Il existe sur le marché trois principaux protocoles :
- PPTP (Point to Point Tunnelling Protocol) de Microsoft
- L2F (Layer Two Forwarding) de Cisco
- L2TP (Layer Two Tunnelling Protocol) de l’IETF

f) VPN et VoIP : Conclusions

Même si le principe de transmettre la voix par VPN est alléchant, la viabilité du projet n'est pas encore prouvée. En effet, on retrouve un écueil majeur : le Temps de latence. La transmission VoIP est déjà soumise à des difficultés conséquente au niveau délais. L'adjonction à un VPN, ne fait qu'augmenter ce paramètre, ceci à cause du cryptage des données. Comme le VPN assure une transmission sécurisée, il lui faut pouvoir encrypter et décrypter les données transférées. Ceci induit des temps supplémentaires, nuisible pour VoIP.

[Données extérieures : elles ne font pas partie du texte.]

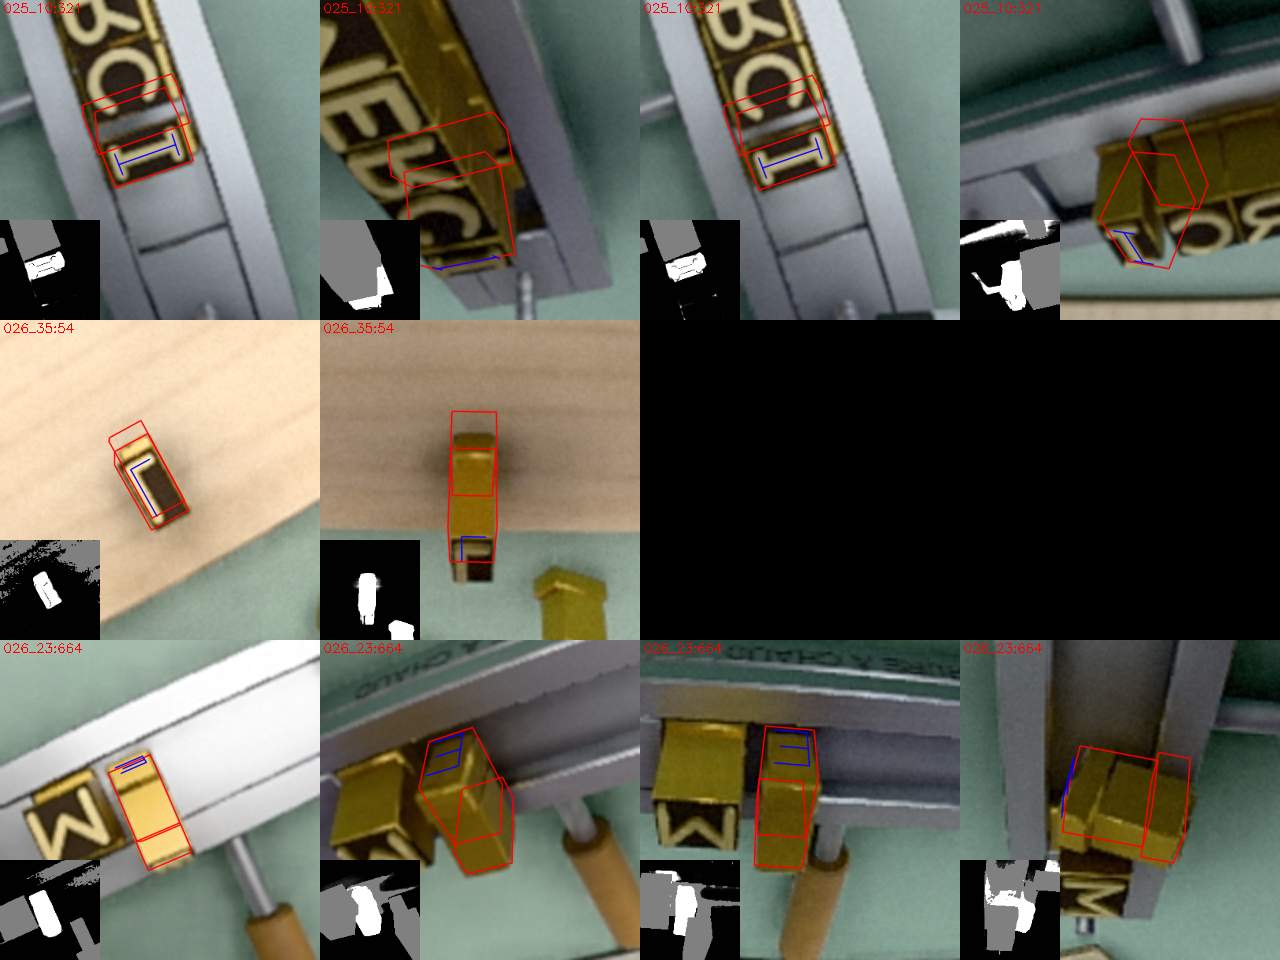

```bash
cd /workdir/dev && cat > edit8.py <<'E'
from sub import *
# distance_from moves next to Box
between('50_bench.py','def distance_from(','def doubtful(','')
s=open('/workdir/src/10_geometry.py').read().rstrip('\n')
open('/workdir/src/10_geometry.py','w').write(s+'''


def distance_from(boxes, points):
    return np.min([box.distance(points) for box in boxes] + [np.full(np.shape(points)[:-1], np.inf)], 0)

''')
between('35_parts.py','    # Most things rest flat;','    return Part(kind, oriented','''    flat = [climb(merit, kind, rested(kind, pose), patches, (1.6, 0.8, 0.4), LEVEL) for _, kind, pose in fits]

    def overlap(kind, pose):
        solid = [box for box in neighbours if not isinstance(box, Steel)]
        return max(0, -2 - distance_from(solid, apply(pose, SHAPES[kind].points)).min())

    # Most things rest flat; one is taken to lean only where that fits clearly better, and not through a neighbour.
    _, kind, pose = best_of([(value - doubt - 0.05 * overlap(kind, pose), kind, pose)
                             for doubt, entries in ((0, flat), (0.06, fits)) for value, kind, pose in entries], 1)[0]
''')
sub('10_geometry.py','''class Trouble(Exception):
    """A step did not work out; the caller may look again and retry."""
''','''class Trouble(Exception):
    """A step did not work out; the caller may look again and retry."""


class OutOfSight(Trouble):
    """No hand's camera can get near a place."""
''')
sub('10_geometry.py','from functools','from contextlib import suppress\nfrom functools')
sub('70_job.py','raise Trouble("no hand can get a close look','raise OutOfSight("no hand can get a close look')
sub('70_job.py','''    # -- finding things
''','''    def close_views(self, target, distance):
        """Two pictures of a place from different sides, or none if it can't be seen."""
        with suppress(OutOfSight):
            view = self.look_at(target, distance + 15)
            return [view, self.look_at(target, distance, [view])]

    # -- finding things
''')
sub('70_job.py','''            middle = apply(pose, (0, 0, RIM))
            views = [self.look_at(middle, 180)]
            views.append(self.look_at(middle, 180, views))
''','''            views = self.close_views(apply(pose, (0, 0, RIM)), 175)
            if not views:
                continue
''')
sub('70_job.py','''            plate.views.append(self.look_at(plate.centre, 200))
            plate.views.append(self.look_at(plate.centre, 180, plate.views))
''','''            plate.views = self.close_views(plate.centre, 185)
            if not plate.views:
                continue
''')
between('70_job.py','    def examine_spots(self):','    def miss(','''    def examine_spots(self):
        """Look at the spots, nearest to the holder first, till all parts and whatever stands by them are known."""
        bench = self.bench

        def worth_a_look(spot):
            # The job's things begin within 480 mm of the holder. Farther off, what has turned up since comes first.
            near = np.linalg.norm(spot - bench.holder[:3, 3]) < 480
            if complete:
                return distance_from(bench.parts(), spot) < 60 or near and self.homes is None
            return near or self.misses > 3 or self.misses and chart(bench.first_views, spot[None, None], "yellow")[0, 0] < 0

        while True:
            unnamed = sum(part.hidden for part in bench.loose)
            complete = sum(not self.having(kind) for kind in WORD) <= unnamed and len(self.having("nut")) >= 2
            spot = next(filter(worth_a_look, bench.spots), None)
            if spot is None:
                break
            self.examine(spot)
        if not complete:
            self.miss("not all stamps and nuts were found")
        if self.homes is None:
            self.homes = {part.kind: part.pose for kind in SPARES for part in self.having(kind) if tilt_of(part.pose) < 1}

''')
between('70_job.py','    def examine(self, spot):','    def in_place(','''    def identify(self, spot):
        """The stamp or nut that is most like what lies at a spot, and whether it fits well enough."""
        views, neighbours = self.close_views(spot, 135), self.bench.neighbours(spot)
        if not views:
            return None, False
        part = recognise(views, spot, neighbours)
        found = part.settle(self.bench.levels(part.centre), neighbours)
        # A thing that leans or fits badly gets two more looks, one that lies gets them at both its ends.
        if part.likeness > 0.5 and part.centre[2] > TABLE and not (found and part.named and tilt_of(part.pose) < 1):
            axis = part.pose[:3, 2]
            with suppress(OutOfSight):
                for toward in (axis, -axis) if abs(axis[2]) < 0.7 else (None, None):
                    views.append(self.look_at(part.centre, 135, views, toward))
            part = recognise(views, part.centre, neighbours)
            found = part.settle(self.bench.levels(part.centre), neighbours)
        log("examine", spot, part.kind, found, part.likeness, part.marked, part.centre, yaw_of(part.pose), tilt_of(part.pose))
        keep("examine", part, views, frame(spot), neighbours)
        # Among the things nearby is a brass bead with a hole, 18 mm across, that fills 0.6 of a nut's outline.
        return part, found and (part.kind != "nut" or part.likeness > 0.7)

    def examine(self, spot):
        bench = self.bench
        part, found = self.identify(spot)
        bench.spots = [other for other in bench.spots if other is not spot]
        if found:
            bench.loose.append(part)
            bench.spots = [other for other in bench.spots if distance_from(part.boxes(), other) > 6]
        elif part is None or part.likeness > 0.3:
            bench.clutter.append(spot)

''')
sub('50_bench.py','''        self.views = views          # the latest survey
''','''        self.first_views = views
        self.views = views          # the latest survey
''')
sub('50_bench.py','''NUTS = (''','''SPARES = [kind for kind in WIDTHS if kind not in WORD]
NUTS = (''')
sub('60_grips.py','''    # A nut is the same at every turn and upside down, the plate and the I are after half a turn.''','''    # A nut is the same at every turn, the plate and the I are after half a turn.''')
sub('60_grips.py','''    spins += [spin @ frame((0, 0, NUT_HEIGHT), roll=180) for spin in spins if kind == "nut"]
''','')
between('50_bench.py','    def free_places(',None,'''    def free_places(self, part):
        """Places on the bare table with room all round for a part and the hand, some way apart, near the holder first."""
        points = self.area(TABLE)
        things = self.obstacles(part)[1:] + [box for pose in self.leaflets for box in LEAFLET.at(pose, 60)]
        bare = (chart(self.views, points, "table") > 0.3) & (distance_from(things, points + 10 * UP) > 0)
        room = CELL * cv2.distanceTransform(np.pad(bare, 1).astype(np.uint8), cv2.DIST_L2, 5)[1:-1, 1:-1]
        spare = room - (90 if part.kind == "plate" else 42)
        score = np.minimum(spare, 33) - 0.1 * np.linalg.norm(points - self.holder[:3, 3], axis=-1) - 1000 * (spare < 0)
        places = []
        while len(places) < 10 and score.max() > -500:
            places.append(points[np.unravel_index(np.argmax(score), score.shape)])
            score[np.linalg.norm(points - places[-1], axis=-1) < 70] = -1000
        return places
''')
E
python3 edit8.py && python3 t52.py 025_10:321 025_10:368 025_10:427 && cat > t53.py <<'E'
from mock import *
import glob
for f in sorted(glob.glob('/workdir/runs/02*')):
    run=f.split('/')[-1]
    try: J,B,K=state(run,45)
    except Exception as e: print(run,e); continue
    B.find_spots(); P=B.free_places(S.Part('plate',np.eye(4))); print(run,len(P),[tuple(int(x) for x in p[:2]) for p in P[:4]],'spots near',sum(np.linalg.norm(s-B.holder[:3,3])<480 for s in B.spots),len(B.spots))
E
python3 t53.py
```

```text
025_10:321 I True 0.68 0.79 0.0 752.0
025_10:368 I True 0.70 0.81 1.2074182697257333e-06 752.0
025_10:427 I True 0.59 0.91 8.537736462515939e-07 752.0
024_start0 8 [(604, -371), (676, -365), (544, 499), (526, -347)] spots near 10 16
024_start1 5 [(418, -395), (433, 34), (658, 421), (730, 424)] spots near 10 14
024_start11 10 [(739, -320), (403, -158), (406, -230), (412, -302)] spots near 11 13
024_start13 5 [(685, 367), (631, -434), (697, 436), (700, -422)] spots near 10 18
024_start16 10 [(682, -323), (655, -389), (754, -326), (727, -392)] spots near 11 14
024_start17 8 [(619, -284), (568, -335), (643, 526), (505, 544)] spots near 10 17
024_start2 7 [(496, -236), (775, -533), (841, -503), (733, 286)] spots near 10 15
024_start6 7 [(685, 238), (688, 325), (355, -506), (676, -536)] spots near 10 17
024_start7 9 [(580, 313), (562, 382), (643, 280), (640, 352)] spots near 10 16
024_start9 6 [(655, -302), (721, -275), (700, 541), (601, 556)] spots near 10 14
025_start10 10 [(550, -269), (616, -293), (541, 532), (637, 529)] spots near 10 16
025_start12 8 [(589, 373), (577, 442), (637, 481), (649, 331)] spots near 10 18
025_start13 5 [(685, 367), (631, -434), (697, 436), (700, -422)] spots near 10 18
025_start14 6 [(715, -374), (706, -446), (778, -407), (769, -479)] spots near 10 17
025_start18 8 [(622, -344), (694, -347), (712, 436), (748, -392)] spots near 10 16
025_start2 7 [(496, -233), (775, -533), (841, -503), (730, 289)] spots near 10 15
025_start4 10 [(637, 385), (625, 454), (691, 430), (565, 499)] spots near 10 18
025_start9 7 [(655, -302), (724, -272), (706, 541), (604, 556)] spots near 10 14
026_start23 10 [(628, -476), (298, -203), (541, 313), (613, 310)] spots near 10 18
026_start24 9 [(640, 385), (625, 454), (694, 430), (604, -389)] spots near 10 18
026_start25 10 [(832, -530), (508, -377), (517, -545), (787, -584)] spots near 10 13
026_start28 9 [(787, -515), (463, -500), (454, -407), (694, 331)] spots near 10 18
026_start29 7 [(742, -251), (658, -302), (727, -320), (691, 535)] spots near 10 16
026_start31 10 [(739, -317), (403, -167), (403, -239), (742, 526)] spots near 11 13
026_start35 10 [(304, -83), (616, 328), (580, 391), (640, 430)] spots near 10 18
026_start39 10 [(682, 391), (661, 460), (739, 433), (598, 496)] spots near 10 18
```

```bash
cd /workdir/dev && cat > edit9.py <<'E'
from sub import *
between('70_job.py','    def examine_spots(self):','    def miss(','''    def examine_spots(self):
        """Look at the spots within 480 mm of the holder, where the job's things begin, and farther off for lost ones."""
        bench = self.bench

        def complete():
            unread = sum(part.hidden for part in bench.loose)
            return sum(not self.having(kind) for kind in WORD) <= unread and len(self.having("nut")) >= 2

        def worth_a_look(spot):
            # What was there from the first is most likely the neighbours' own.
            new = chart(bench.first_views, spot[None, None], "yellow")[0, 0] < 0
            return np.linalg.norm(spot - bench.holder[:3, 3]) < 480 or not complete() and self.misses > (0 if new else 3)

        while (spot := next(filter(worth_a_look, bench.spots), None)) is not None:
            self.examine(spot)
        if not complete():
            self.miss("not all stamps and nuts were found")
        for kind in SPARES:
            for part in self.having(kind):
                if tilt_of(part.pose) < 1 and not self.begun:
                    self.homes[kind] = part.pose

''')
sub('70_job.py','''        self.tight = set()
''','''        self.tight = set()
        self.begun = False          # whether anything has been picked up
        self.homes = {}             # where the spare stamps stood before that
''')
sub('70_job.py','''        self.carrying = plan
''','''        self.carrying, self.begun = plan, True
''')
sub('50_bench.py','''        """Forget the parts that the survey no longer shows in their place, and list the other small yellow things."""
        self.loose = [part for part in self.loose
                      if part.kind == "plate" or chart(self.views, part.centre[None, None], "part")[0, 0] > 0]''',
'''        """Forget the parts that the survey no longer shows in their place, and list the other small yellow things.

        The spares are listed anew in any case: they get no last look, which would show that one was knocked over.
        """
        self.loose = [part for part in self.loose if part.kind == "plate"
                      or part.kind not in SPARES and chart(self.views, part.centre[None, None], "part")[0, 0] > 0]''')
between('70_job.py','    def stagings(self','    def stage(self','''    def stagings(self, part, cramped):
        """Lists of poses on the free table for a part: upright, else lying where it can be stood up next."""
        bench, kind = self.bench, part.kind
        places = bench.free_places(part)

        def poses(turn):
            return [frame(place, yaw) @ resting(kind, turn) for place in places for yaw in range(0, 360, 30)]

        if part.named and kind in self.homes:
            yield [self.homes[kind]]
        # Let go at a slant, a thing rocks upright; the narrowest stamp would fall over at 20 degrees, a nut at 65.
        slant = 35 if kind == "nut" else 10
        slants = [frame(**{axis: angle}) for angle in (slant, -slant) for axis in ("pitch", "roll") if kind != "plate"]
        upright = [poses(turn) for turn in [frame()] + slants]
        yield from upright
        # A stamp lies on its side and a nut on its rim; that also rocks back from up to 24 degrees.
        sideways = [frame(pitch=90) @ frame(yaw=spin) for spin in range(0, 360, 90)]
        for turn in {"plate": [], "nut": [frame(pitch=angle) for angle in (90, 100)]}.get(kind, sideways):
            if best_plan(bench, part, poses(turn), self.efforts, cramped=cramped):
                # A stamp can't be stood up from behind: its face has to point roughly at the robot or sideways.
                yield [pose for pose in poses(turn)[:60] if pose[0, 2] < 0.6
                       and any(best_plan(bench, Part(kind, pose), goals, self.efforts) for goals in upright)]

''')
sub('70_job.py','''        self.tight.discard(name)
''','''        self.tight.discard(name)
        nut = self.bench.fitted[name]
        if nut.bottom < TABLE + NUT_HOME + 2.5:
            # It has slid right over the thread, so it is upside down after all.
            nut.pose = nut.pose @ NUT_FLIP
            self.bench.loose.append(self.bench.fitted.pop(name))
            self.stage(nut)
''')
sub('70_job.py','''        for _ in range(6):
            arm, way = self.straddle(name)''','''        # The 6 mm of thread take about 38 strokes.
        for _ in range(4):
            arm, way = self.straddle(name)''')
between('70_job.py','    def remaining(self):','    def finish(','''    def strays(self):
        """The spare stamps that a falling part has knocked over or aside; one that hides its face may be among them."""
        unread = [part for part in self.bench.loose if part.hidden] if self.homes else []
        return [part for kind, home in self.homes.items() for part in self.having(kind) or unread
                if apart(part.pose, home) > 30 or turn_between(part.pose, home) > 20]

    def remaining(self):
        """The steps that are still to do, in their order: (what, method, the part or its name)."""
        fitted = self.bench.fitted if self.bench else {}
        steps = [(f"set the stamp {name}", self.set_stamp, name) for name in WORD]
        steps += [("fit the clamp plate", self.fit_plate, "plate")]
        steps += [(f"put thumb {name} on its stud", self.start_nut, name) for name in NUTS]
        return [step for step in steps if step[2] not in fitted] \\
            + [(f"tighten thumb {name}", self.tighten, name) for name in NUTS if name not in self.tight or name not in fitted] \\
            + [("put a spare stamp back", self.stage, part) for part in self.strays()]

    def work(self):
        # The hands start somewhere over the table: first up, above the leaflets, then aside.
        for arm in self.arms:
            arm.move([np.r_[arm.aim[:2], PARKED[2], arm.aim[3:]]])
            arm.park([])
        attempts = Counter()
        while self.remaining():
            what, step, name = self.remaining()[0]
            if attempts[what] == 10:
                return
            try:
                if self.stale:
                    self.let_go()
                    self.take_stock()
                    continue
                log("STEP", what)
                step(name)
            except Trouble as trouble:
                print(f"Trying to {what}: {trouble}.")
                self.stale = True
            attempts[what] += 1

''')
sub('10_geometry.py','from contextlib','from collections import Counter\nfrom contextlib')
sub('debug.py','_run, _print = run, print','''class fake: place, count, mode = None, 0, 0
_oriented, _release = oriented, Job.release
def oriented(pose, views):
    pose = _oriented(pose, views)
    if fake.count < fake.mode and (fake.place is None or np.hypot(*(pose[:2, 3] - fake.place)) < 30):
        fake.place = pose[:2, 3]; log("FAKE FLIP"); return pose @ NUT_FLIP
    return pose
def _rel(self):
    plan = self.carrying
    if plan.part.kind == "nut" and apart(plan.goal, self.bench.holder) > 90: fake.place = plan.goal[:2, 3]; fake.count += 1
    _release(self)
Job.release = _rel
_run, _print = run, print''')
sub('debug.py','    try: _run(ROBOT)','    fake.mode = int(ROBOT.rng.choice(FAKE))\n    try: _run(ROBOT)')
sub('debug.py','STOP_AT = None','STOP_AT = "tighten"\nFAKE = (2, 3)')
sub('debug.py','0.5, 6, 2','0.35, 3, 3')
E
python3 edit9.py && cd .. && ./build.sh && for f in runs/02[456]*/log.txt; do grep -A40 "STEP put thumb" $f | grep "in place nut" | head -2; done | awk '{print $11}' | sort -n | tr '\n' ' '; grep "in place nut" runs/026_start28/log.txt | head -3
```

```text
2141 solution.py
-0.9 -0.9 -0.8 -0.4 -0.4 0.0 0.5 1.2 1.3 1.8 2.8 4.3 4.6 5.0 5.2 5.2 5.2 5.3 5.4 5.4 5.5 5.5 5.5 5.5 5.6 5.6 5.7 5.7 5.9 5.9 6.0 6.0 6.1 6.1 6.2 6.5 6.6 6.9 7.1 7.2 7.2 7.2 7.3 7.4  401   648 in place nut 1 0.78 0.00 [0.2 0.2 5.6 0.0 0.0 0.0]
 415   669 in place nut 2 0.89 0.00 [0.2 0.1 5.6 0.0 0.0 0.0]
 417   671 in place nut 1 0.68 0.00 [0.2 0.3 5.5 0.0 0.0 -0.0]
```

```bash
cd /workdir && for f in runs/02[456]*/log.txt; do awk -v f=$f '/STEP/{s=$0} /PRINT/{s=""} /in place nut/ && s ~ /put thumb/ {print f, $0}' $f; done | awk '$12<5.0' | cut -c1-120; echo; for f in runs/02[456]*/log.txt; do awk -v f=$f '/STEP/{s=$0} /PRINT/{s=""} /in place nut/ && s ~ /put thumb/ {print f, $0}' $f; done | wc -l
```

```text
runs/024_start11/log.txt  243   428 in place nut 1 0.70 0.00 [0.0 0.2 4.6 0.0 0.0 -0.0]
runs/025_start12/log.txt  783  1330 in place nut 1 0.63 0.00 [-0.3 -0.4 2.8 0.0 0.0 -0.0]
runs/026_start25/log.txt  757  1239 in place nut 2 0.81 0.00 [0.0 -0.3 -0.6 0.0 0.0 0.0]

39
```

VIII. Compensation des Pertes de Paquets

Les solutions exposées précédemment tendent principalement à éliminer les défauts dus aux délais. Cependant les problèmes de pertes sont encore présents avec certaines solutions. Ce chapitre donne quelques voies de recherche pour la compensation des pertes. Elles sont de trois sortes :
- Interpolation des paquets manquants : cette méthode vise à remplacer un paquet perdu par le dernier paquet reçu. Cette solution marche correctement lorsque les pertes sont peu fréquentes.
- Redondance de données : le principe adopté, est de transmettre dans chaque paquet de voix le paquet précédent et l'actuel. Le problème associé à ce procédé est de doubler la bande passante utile.
- Redondance hybride : le moyen utilisé est similaire au précédent, sauf que le paquet de voix précédent n'est plus brut, mais compressé. Cela réduit un peu la bande passante nécessaire.